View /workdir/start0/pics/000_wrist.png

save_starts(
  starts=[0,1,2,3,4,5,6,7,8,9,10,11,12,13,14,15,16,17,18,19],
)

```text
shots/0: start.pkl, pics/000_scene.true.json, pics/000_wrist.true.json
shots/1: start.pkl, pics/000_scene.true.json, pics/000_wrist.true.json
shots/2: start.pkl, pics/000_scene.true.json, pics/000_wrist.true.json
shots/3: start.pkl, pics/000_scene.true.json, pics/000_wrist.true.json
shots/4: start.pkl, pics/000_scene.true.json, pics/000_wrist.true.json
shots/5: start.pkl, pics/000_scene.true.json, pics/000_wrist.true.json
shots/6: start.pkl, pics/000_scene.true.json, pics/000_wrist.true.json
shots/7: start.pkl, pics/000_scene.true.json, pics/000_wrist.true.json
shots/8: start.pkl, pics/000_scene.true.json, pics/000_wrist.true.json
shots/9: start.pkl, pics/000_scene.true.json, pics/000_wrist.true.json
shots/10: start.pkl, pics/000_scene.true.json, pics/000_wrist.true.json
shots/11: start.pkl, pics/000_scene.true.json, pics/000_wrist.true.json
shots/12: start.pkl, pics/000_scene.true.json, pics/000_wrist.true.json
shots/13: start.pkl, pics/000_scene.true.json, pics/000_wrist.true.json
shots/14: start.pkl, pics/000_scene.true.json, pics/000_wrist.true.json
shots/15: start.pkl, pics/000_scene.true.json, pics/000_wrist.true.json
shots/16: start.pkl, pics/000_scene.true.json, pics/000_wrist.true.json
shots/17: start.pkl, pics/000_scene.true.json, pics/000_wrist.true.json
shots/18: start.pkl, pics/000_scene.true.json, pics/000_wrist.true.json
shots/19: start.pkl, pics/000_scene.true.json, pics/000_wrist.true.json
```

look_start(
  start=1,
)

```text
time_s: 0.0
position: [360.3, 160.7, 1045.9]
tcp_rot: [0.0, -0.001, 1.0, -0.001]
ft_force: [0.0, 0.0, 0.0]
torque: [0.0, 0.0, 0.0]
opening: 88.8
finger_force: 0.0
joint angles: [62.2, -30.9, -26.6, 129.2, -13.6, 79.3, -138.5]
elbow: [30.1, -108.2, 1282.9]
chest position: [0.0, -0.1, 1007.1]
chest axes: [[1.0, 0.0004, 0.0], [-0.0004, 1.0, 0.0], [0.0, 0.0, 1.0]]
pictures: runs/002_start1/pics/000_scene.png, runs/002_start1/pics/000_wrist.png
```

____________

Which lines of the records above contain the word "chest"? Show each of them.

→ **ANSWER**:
chest position: [0.0, -0.1, 1007.1]
chest axes: [[1.0, 0.0004, 0.0], [-0.0004, 1.0, 0.0], [0.0, 0.0, 1.0]]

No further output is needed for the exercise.